Using the concept of self-decomposable subordinators introduced by Gardini, Sabino, and Sasso, we build a new bivariate Normal Inverse Gaussian process that can capture stochastic delays. In addition, we also develop a novel path simulation scheme that relies on the mathematical connection between self-decomposable Inverse Gaussian laws and Lévy-driven Ornstein–Uhlenbeck processes with Inverse Gaussian stationary distribution. We show that our approach provides an improvement to the existing simulation scheme detailed in Zhang and Zhang, because it does not rely on an acceptance–rejection method.
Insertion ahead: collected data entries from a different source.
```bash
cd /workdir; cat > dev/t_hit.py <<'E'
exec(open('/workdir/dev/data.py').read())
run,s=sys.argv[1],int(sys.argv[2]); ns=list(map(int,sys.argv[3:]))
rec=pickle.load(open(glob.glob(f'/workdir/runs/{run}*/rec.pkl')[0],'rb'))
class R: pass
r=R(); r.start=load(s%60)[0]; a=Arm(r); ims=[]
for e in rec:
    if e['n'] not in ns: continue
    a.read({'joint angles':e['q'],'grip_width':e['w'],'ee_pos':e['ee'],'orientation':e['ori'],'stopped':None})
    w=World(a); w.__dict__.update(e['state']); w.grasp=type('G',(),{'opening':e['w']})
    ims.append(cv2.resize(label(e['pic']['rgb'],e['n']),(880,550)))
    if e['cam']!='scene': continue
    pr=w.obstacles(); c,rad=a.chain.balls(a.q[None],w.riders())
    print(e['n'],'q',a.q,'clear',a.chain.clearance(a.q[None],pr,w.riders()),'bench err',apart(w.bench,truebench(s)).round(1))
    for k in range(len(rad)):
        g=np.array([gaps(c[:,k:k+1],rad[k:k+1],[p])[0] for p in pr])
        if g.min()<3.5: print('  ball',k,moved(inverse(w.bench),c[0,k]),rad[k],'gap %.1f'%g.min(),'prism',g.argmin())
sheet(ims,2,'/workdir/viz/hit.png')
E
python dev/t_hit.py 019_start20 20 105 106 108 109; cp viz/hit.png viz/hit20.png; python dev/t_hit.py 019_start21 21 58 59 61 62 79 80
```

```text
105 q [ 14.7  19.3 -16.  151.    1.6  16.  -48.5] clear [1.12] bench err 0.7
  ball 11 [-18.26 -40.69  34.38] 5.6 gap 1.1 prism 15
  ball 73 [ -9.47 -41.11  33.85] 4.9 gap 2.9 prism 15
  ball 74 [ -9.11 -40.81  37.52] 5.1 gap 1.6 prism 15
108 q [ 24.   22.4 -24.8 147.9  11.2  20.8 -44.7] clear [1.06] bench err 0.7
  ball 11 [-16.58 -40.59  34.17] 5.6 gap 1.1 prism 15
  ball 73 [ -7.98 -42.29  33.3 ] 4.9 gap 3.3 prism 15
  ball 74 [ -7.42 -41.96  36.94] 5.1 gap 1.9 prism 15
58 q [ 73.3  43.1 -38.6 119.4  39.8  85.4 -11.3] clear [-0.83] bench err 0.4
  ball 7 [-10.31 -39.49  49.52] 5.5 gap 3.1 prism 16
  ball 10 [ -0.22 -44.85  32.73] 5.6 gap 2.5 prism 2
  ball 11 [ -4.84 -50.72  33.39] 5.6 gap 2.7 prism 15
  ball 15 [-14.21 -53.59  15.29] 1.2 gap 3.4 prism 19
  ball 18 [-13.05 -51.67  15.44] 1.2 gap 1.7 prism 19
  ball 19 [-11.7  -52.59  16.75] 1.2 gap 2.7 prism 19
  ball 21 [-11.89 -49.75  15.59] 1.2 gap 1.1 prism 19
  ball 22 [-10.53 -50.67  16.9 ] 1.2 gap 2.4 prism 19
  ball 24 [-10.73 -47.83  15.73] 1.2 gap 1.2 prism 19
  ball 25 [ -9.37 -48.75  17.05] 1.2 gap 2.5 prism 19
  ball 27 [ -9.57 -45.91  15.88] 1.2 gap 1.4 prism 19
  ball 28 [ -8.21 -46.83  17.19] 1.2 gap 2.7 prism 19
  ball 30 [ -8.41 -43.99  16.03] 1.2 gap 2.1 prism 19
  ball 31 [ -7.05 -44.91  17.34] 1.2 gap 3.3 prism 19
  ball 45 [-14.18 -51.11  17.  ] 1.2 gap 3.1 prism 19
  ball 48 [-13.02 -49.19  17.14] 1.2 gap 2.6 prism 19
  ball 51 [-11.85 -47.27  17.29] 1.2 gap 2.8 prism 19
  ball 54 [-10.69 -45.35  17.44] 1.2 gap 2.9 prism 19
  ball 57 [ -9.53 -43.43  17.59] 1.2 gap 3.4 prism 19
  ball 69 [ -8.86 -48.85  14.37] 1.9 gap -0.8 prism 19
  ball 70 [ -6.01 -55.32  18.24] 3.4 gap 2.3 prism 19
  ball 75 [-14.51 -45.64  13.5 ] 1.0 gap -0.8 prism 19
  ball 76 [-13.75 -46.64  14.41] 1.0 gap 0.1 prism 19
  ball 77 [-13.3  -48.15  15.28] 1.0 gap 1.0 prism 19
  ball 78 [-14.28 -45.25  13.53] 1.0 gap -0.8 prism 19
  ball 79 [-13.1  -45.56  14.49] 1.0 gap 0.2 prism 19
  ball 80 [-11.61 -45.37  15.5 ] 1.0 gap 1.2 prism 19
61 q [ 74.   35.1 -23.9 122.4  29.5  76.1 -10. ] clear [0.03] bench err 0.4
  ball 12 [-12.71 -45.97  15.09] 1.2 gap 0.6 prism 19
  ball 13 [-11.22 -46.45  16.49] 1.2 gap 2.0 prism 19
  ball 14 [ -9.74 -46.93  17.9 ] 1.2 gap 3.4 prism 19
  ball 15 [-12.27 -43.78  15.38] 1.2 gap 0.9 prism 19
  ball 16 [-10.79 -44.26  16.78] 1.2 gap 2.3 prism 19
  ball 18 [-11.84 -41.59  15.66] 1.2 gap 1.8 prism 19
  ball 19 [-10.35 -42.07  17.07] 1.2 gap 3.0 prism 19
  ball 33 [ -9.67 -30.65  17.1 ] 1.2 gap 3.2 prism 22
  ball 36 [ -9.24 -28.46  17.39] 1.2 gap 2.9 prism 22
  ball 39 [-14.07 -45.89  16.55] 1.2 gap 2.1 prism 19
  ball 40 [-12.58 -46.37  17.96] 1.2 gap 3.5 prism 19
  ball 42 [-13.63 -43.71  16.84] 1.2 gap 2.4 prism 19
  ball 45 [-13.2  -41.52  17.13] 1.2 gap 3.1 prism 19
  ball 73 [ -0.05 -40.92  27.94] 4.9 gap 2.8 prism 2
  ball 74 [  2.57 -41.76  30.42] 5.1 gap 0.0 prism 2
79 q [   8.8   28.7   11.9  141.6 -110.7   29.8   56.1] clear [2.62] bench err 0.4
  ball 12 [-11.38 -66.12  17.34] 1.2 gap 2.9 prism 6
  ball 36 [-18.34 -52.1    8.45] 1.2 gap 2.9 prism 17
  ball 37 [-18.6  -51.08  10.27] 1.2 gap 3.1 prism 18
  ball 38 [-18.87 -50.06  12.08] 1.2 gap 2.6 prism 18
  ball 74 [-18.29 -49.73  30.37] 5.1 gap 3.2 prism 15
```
Eventually, these results are applied to the modelling of energy markets and to the pricing of spread options using the proposed Monte Carlo scheme and Fourier techniques.

Suggested Citation

  • Matteo Gardini & Piergiacomo Sabino & Emanuela Sasso, 2021. "A Bivariate Normal Inverse Gaussian Process with Stochastic Delay: Efficient Simulations and Applications to Energy Markets," Applied Mathematical Finance, Taylor & Francis Journals, vol. 28(2), pages 178-199, March.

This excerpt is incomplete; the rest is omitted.